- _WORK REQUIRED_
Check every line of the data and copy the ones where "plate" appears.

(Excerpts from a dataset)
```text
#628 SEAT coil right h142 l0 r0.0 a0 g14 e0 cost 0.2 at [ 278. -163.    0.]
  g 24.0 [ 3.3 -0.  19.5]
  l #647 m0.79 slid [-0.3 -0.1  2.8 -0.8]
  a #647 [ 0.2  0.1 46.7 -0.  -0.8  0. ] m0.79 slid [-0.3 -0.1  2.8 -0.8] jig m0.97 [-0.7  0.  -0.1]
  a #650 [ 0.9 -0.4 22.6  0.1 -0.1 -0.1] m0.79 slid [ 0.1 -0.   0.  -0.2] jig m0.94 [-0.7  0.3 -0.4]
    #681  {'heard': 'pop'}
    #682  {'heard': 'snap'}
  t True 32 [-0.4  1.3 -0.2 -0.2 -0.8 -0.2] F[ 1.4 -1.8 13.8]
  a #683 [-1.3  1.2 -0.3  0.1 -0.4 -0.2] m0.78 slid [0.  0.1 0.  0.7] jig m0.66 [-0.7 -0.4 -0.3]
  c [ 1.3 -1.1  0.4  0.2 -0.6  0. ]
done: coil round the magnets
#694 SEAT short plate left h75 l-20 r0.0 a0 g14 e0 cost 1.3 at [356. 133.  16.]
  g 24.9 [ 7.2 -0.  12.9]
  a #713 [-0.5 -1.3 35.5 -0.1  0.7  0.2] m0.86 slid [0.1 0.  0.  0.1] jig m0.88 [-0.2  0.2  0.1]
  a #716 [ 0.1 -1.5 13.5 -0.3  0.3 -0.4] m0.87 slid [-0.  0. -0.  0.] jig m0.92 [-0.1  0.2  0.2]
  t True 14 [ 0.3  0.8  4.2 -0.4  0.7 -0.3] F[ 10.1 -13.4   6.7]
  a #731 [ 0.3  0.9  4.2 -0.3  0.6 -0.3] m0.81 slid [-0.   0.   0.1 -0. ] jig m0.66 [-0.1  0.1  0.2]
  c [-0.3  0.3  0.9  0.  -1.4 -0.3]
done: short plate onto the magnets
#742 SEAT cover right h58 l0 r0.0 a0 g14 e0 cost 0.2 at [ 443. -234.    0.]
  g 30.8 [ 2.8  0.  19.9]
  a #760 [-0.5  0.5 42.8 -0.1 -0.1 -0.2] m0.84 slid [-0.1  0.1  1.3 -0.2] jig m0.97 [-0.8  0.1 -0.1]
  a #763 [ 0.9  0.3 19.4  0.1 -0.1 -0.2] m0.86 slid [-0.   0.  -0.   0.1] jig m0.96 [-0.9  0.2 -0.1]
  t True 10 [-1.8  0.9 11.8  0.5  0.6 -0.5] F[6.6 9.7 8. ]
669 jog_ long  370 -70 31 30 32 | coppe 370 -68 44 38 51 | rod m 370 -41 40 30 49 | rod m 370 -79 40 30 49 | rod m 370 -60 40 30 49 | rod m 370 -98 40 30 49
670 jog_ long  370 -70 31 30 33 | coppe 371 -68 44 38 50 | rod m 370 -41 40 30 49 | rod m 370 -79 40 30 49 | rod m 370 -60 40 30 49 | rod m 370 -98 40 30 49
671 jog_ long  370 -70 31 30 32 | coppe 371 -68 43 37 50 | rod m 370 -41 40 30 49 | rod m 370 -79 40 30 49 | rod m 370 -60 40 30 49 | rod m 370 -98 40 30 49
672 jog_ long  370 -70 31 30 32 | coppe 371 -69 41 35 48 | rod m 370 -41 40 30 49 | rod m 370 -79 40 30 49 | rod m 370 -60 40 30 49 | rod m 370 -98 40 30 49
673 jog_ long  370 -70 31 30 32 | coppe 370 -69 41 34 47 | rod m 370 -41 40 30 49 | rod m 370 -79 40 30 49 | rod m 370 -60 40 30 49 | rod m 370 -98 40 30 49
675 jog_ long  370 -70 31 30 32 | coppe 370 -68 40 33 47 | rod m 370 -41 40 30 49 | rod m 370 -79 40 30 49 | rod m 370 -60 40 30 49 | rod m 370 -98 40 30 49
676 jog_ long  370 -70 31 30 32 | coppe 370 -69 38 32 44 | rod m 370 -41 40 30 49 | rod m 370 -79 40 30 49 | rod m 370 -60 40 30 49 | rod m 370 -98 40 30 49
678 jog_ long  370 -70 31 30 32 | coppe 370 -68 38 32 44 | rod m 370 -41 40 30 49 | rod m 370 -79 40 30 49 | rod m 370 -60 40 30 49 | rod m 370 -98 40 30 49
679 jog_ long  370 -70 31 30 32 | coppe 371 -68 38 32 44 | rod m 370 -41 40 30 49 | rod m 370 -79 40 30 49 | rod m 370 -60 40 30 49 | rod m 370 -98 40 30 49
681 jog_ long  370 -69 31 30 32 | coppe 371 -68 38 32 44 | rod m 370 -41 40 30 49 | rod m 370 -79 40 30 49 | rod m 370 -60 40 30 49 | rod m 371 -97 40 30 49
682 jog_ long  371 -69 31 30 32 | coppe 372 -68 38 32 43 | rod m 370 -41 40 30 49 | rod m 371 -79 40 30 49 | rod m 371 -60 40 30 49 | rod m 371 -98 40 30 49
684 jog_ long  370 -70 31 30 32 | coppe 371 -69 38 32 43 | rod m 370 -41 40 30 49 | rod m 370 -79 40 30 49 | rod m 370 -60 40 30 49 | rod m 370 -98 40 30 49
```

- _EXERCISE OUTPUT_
#694 SEAT short plate left h75 l-20 r0.0 a0 g14 e0 cost 1.3 at [356. 133.  16.]
done: short plate onto the magnets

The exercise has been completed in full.